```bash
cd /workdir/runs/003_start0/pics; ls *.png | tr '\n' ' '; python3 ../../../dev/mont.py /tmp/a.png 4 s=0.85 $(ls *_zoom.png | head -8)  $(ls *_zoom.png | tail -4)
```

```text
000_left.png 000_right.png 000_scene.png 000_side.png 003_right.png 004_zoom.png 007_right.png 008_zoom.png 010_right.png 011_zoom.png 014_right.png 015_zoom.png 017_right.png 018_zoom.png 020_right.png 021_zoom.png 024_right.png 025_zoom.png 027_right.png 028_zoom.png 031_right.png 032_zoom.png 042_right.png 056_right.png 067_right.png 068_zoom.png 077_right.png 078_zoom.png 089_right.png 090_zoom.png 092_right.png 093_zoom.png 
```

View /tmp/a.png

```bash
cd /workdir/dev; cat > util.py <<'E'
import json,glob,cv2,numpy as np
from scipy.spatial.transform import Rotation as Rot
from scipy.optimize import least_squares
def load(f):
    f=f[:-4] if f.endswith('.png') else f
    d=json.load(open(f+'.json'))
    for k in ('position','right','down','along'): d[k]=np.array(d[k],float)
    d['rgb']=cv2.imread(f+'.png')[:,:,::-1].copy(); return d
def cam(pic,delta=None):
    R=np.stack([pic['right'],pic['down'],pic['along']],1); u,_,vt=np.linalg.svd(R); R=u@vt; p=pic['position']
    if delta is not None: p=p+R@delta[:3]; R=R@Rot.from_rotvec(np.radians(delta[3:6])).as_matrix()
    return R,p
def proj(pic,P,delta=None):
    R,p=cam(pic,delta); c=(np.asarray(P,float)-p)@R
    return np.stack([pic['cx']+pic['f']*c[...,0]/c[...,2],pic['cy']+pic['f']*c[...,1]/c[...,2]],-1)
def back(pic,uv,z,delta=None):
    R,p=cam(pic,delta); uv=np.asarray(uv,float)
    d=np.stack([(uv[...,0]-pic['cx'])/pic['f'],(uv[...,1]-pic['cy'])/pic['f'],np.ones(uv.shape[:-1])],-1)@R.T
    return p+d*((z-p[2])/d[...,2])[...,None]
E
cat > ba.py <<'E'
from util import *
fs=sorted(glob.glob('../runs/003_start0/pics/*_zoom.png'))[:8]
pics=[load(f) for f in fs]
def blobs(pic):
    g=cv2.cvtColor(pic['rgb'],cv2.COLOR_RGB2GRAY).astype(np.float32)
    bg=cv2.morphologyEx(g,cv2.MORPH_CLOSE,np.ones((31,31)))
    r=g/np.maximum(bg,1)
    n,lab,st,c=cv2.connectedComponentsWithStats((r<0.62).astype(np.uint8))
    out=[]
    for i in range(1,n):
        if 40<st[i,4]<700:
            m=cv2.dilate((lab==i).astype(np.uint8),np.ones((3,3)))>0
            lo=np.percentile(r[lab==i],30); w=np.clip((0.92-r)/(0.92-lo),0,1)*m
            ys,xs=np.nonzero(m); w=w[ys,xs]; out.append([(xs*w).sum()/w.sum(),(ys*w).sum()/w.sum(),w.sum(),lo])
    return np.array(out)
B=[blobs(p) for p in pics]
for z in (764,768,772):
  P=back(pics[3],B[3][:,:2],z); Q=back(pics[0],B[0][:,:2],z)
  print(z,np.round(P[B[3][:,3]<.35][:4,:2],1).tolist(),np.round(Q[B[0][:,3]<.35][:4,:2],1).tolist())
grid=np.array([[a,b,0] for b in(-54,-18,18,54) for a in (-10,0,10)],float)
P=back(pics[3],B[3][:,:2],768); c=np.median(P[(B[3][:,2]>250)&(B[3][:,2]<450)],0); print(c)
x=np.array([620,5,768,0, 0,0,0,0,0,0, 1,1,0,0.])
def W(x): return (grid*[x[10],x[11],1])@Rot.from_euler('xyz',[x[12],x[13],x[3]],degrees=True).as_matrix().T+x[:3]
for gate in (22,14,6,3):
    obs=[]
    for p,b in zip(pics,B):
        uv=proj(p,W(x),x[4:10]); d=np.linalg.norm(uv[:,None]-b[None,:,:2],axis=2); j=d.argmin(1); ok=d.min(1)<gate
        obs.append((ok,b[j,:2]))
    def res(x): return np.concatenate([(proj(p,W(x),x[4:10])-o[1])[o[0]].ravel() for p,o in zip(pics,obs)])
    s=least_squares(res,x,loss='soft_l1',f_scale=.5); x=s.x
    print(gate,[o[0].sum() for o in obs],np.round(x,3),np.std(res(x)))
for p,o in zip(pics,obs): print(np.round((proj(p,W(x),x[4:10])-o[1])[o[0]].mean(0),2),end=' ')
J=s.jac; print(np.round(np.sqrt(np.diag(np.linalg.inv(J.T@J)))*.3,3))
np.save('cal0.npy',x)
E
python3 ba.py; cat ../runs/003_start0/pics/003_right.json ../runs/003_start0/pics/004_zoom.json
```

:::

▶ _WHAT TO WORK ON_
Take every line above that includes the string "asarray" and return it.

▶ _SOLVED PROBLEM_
    R,p=cam(pic,delta); c=(np.asarray(P,float)-p)@R
    R,p=cam(pic,delta); uv=np.asarray(uv,float)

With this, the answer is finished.